The British fleet arrived near Port-Royal on August 21, and Wainwright landed his troops about 2 mi below (south of) the fort the next day and marched them to a position about 1 mi north of the fort. This area, where March had previously camped, was one of the areas near which Subercase had thrown up additional defensive earthworks. On August 23 Wainwright sent a detachment of 300 to clear a path for the heavy cannon; this attempt was repulsed by forces sent out by Subercase to harass them. Using guerrilla-style tactics and fire from the fort's cannons, they forced the New Englanders to retreat to their camp.

This defeat apparently had a significant effect on the invaders' morale; Wainwright wrote that his camp was "surrounded with enemies and judging it unsafe to proceed on any service without a company of at least one hundred men." In what was probably the most serious clash, a foraging party cutting brush was ambushed by a French and Indian force, and nine of its members were killed. The situation got so bad in the British camp that on the 27th they withdrew to another camp protected by their ships' guns. The camp was not properly fortified, and soldiers there were constantly subjected to sniping and other attacks from French forces and their Indian allies.

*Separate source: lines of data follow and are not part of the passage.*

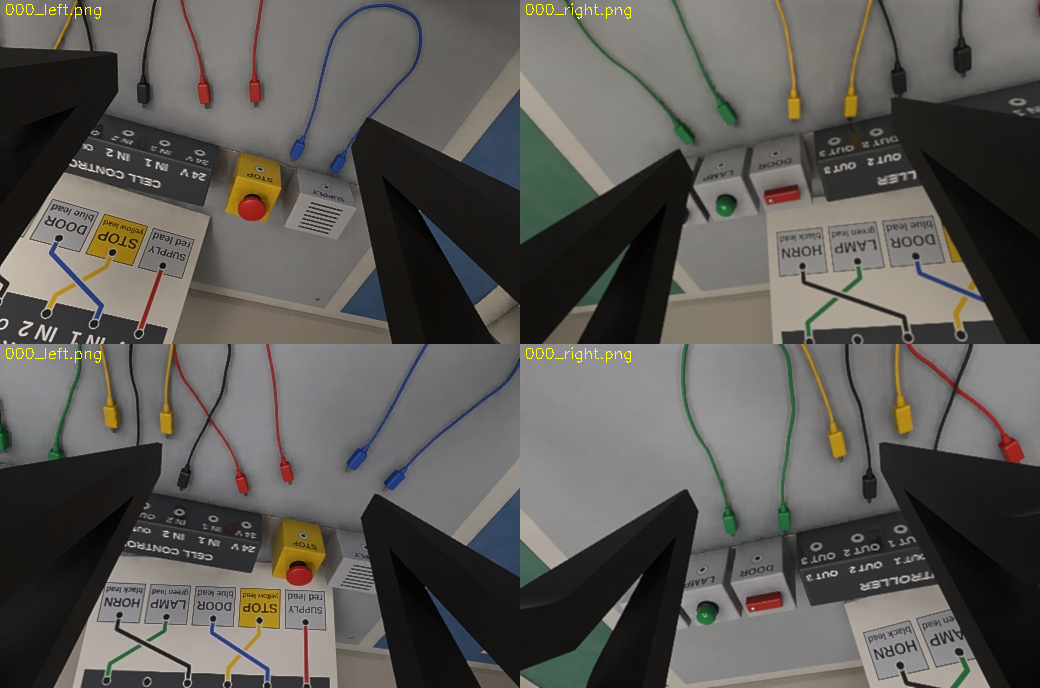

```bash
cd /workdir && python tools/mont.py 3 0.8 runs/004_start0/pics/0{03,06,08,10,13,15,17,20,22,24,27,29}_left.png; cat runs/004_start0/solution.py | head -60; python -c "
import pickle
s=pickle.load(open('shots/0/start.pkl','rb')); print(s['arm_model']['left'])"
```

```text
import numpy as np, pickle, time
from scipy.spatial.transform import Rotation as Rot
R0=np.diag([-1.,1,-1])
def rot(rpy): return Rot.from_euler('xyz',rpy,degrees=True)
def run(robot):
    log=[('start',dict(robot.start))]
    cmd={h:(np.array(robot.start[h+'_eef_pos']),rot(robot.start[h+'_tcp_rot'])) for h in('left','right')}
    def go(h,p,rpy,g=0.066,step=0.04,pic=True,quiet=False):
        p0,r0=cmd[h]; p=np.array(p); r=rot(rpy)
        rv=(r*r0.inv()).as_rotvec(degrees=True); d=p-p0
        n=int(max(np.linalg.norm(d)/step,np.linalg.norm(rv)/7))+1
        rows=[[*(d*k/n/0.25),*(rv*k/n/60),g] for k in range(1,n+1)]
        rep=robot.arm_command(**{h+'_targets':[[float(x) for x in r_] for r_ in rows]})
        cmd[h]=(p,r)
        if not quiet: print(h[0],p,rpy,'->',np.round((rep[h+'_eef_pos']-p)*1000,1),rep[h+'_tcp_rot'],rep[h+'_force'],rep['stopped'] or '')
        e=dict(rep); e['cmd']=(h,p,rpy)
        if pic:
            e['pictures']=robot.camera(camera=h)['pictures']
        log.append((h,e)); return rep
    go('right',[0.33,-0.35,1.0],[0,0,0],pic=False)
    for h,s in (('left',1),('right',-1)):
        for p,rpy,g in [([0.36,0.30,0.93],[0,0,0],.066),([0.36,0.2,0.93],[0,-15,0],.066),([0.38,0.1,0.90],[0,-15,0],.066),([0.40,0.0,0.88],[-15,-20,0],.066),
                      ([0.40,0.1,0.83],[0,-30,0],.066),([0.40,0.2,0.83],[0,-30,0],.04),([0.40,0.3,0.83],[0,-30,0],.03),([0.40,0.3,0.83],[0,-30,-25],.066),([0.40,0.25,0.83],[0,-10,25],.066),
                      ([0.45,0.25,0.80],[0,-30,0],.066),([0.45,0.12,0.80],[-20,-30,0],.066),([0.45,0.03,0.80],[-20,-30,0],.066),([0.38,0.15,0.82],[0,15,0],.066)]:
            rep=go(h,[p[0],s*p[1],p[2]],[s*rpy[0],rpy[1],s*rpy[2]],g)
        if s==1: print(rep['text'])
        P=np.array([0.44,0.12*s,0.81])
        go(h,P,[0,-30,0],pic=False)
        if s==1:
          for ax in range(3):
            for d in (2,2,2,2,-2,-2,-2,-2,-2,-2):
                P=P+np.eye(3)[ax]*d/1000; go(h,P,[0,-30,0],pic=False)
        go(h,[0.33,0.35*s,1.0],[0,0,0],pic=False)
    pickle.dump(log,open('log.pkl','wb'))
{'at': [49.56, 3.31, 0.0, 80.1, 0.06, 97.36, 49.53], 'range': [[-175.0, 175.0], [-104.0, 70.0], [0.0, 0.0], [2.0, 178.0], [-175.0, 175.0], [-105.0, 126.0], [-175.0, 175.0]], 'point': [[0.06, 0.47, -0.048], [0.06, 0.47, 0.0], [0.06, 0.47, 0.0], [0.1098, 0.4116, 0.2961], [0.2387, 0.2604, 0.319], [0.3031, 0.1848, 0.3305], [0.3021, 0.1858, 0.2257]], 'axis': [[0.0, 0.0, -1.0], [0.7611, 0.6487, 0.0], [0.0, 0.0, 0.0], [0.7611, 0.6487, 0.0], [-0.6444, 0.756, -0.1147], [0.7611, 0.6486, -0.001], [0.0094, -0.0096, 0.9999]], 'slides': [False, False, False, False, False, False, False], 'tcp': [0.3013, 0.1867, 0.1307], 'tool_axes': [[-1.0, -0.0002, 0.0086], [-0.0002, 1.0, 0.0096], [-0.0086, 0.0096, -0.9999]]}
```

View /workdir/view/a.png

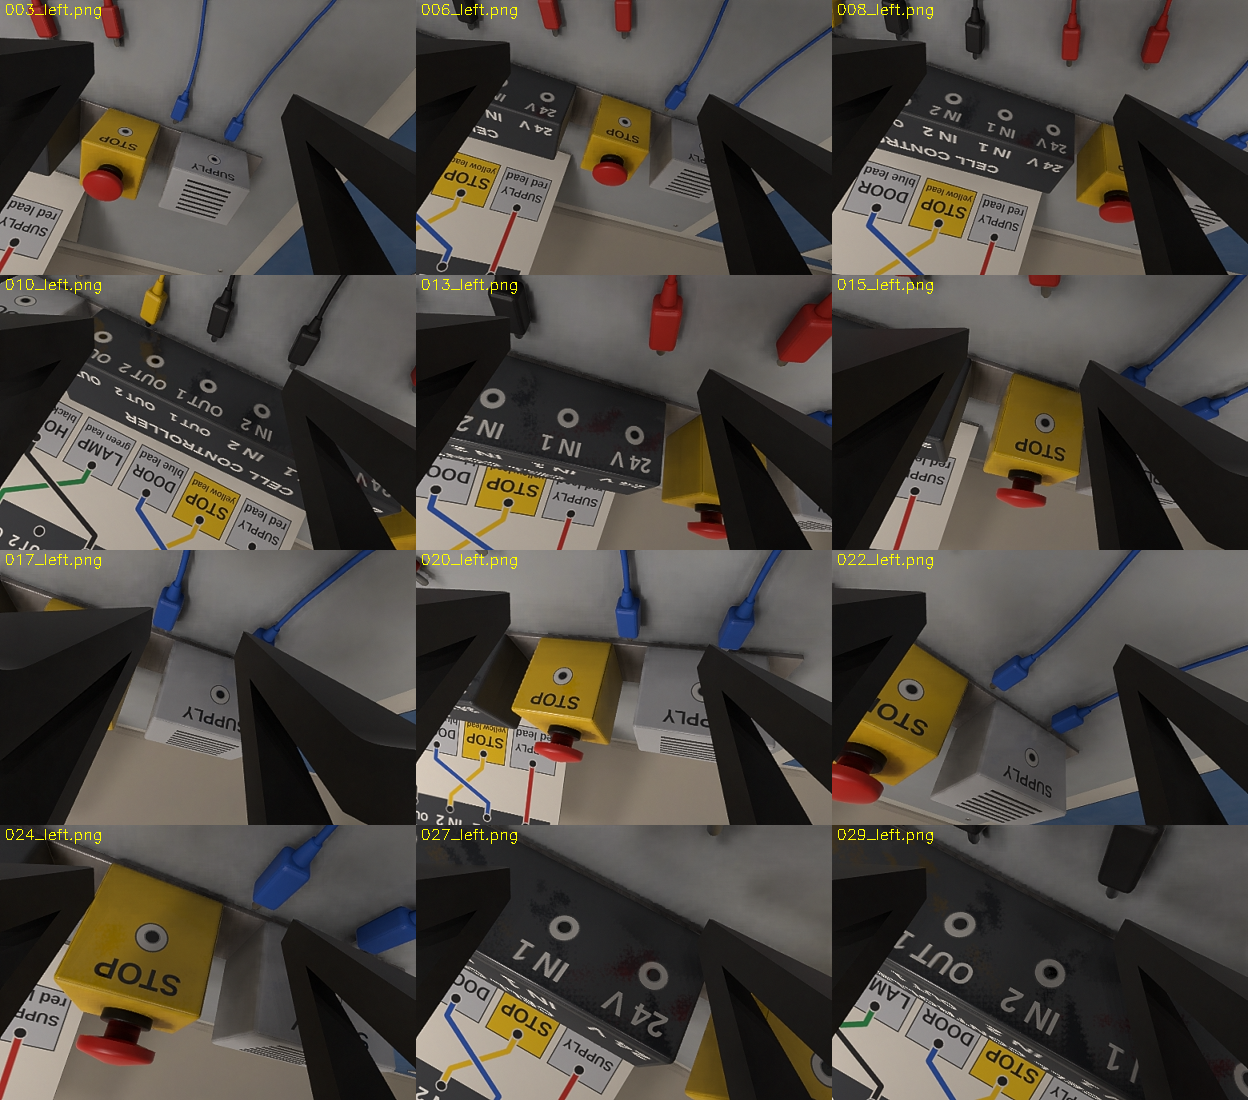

When Wainwright made a second landing at another point on August 31, Subercase himself led 120 soldiers out of the fort. About 70 men engaged the New Englanders in hand-to-hand combat, which was fought with axes and musket butts. Saint-Castin and almost 20 of his men were wounded while five others were killed. The next day, September 1, the British reembarked on their ships, and sailed back to Boston. The French in their reports claimed to have killed as many as 200 men, but British sources claim only about 16 killed and 16 wounded in the siege.

==Aftermath==

The expedition's return to Boston was also met with jeers. Dudley's commissioners were sarcastically called "the three Port Royal worthies" and "the three champions". Dudley's reports of the affair minimized its failings, pointing out that many plantations around Port-Royal had been destroyed during the two sieges. Dudley also refused to make inquiries into the expedition's failure, fearing the blame would be placed on him. Subercase, concerned that the British might return the following year, worked to strengthen the fortifications at Port-Royal. He also built a small warship to assist in the colony's defenses, and convinced Morpain to raid New England shipping. The privateer was so successful that by the end of 1708 Port-Royal was overcrowded with prisoners from the captured prizes.

None of this helped save Port-Royal from the next attack, since France failed to send any significant support, while the British mobilized larger and better-organized forces. Vetch, with support from Dudley, Boston merchants, and the New England fishing community, successfully lobbied Queen Anne for military support for an expedition to conquer all of New France in 1709. This prompted the colonists to mobilize in the expectation that troops would arrive from England; their efforts were aborted when the promised military support failed to materialize. Vetch and Francis Nicholson returned to England in its aftermath, and again secured promises of military support for an attempt on Port-Royal in 1710. In the summer of 1710, a fleet arrived in Boston carrying 400 marines. Augmented by colonial regiments, this force captured Port-Royal after a third siege in 1710.